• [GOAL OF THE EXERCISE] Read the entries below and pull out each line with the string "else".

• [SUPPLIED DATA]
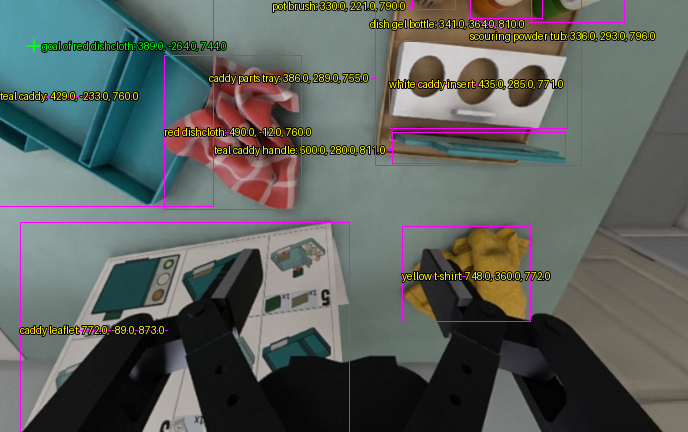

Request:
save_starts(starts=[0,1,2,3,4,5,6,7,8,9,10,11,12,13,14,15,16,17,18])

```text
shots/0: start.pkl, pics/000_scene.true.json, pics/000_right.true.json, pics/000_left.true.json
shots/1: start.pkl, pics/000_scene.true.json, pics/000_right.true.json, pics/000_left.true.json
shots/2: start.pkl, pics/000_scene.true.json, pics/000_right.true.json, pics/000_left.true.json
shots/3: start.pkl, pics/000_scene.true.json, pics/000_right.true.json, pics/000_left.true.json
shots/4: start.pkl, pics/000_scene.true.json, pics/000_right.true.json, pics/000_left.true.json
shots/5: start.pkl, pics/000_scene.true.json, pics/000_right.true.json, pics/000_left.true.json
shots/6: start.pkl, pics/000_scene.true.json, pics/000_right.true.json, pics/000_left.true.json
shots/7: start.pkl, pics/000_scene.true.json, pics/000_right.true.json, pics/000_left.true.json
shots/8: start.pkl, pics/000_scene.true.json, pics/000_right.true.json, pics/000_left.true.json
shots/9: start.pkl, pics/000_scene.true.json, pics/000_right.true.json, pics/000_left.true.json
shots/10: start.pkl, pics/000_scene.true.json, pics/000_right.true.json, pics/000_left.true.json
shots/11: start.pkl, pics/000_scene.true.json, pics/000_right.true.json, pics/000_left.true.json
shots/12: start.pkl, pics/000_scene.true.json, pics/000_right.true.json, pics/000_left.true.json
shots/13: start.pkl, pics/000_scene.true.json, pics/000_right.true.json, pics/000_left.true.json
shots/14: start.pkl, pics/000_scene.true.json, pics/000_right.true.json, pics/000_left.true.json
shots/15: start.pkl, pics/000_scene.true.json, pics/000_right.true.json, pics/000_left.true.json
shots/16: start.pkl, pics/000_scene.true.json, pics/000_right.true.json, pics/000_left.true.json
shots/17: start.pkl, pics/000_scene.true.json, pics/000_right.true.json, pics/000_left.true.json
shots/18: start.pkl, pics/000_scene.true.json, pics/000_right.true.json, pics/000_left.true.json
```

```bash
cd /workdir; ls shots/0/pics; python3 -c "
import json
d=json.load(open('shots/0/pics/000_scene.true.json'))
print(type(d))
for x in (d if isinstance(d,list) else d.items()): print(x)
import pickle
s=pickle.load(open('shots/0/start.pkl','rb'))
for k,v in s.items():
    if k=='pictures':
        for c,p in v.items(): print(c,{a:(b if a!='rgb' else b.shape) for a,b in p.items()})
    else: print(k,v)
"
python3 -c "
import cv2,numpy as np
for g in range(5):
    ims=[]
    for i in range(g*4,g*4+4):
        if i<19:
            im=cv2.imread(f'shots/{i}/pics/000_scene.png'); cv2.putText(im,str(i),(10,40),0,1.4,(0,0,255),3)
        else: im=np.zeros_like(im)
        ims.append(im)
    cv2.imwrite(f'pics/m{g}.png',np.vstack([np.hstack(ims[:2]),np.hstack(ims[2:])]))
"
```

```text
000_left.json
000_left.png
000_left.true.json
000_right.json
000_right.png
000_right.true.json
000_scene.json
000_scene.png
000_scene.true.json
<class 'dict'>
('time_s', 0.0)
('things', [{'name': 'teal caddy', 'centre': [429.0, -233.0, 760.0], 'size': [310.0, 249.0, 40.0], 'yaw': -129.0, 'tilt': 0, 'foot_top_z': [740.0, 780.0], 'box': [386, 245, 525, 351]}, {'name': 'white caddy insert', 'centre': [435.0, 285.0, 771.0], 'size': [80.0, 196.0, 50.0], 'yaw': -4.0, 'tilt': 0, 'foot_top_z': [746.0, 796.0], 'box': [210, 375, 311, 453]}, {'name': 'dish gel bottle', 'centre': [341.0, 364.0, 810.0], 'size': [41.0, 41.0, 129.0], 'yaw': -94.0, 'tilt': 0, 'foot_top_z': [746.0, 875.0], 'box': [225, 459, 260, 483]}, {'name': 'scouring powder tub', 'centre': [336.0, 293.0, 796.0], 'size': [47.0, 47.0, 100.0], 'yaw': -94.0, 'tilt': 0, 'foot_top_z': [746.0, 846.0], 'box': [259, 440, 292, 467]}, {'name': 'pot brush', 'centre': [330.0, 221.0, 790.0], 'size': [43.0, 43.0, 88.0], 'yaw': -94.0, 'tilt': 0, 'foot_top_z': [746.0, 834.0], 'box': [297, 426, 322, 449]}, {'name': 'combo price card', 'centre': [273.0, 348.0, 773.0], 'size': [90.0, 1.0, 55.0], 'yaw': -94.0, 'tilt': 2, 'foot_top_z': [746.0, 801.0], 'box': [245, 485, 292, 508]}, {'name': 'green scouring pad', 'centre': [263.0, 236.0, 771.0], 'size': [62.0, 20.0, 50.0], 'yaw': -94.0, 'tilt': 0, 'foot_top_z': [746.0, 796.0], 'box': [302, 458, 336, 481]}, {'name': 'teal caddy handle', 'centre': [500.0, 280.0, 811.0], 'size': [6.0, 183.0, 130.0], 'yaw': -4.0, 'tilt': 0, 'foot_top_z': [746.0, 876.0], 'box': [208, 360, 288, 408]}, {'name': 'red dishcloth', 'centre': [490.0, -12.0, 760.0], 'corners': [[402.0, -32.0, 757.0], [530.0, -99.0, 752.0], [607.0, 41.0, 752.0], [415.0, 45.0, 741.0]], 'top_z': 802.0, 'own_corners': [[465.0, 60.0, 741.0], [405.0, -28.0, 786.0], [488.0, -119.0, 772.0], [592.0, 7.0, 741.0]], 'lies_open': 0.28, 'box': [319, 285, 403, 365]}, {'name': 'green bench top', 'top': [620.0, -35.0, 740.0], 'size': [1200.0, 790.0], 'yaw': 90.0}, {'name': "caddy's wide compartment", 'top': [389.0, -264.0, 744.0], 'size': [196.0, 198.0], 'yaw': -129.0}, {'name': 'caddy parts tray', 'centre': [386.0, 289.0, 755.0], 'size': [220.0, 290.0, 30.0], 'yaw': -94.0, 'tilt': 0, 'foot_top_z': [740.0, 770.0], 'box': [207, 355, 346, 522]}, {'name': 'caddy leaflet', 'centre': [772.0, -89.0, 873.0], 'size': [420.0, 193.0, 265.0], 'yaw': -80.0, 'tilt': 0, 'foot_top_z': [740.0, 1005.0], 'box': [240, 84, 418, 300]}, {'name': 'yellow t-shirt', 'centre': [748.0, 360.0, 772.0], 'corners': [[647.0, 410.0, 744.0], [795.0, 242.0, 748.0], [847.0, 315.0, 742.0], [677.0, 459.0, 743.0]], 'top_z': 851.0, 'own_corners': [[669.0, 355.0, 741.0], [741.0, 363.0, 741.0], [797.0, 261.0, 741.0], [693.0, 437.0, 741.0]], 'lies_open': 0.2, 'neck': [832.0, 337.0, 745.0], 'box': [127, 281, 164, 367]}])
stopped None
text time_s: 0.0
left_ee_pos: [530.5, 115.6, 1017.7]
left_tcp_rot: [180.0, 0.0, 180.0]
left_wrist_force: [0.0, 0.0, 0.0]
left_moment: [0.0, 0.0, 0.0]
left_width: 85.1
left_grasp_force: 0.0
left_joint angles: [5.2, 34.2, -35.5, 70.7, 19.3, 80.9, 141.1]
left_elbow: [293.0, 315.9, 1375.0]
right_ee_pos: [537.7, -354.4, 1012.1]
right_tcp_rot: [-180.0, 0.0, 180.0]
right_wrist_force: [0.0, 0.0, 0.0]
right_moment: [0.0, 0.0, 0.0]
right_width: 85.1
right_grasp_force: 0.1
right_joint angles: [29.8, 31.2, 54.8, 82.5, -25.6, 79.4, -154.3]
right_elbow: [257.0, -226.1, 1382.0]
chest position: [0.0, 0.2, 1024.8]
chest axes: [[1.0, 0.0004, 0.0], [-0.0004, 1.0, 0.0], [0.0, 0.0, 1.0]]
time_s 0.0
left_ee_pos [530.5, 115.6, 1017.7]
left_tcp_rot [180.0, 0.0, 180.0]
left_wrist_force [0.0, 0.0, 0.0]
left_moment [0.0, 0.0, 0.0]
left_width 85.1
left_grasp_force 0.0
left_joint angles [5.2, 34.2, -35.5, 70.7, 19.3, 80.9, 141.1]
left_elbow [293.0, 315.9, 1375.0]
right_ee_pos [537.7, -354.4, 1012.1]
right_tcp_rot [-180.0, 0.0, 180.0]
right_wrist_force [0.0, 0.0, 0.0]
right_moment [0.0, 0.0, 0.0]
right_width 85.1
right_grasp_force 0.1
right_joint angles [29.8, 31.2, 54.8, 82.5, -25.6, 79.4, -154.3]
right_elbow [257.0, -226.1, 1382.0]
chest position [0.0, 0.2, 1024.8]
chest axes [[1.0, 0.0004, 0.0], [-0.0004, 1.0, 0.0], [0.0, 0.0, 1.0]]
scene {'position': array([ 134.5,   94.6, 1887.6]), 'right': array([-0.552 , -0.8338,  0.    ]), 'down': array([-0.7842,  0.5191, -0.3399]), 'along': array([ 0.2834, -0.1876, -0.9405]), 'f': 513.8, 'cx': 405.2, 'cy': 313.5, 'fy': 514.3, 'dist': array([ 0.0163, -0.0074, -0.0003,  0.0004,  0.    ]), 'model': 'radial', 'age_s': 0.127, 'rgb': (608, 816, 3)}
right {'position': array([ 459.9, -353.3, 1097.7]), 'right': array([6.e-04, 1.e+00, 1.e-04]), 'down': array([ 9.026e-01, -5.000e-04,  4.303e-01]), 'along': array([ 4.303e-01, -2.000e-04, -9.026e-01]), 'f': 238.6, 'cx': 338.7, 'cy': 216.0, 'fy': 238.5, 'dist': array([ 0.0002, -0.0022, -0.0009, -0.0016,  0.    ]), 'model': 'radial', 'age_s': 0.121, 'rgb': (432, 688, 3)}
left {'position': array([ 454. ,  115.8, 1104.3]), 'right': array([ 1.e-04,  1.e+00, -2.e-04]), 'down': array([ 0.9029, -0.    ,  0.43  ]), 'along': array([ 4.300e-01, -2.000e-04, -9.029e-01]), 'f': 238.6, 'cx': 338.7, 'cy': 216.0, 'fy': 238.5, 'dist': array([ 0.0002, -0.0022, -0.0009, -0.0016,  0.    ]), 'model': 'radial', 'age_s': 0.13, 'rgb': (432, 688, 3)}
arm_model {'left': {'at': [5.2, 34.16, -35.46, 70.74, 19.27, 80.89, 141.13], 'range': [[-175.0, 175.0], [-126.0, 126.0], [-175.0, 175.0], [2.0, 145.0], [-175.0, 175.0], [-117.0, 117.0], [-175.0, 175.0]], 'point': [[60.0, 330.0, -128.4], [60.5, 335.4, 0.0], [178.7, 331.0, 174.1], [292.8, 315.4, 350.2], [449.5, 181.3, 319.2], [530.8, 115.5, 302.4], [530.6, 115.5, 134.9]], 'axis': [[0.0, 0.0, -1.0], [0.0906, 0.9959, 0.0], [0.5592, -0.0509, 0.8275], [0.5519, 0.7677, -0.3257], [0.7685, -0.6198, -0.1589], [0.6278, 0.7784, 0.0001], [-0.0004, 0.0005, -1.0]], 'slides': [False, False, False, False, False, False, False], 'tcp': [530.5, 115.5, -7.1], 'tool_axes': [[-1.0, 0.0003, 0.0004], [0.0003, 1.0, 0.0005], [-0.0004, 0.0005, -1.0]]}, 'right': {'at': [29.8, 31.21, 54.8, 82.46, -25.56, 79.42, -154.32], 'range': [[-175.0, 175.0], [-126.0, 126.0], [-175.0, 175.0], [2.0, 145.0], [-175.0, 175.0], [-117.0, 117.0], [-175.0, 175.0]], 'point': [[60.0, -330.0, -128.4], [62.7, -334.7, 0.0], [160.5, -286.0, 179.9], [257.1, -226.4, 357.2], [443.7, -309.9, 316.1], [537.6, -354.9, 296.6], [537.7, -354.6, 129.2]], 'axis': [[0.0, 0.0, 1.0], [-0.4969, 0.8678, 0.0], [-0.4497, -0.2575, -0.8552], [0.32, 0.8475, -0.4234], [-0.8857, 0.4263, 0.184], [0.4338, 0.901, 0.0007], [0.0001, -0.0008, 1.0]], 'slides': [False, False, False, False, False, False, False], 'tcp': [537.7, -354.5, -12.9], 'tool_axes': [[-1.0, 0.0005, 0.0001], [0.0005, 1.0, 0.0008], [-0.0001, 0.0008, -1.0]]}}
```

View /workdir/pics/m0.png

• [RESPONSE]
for x in (d if isinstance(d,list) else d.items()): print(x)
        for c,p in v.items(): print(c,{a:(b if a!='rgb' else b.shape) for a,b in p.items()})
    else: print(k,v)
        else: im=np.zeros_like(im)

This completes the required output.